Martha Pinello, who identified herself as a former Planning Board member and someone who works for a company that provides environmental site assessments for cell tower locations, also opposed the proposed cell tower’s application due to the number of variances requested.

“I propose that projects that have more than three variance requests – you have to look at a redesign,” Pinelo said. “… The possibility of a cell tower is appealing for our emergency service needs, but the project does not meet the zoning requirements, therefore it needs to be redesigned.”

Parisi said the waivers were all needed in order to satisfy the technological needs of the project.

Concerns about the project’s impact on wildlife – specifically the impact to migratory birds – was brought up, with Parisi saying such a study is required by federal law before the project can be constructed.

Both Police Chief Scott Lester and Fire Chief Marshall Gale spoke to the benefits of the project from a public safety standpoint, though both made a point to say they were not supporting or opposing the project.

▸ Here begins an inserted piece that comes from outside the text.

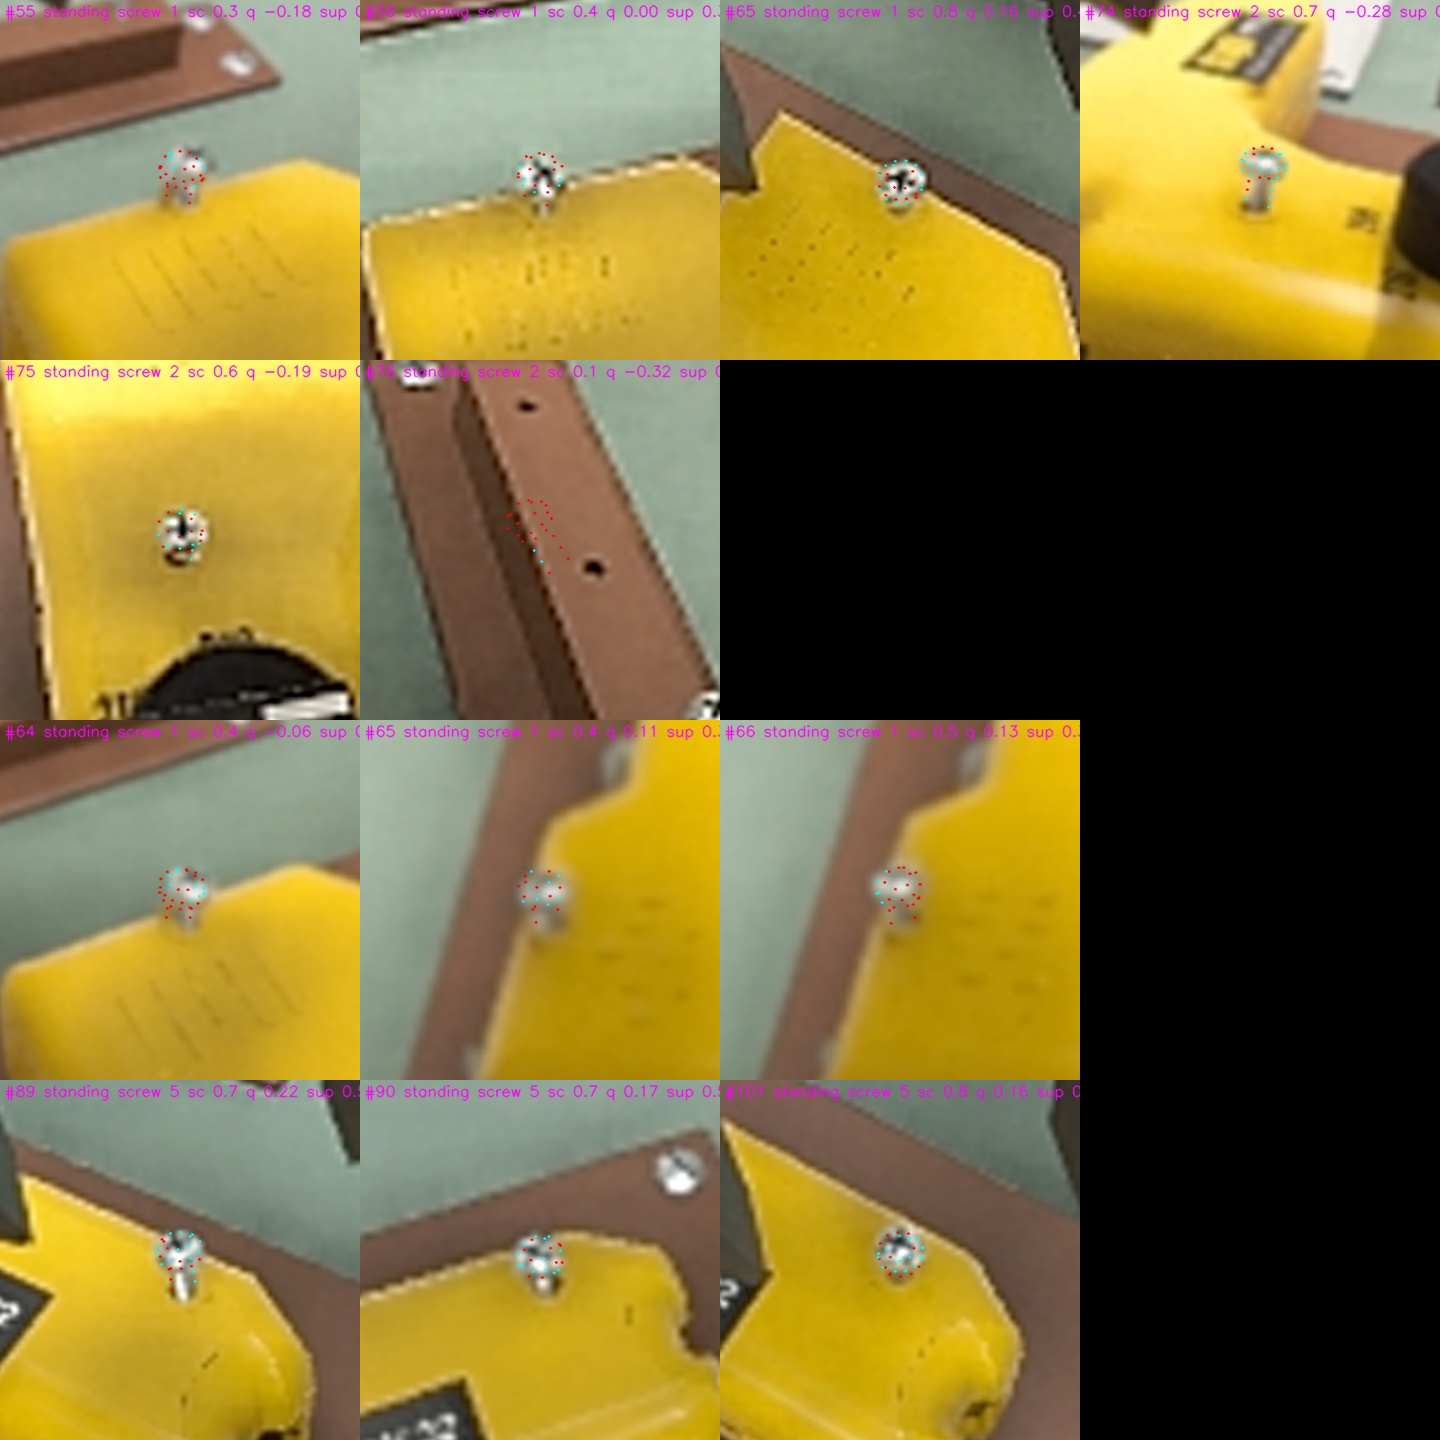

“In that corridor, cell coverage is extremely spotty at best,” Gale said. “We respond to numerous incidents in that corridor, so certainly any coverage we could get would be a big improvement.”

Both Gale and Lester said technological advancements are requiring more cell phone reception. Gale said the ambulance’s heart monitors are linked to emergency responders cell phones so the data can be sent directly to the hospital in real time, while Lester said cell phones are starting to more commonly be used by police instead of handheld radio systems.

After more than two hours of discussion the hearing was continued to the board’s next meeting on Jan. 17.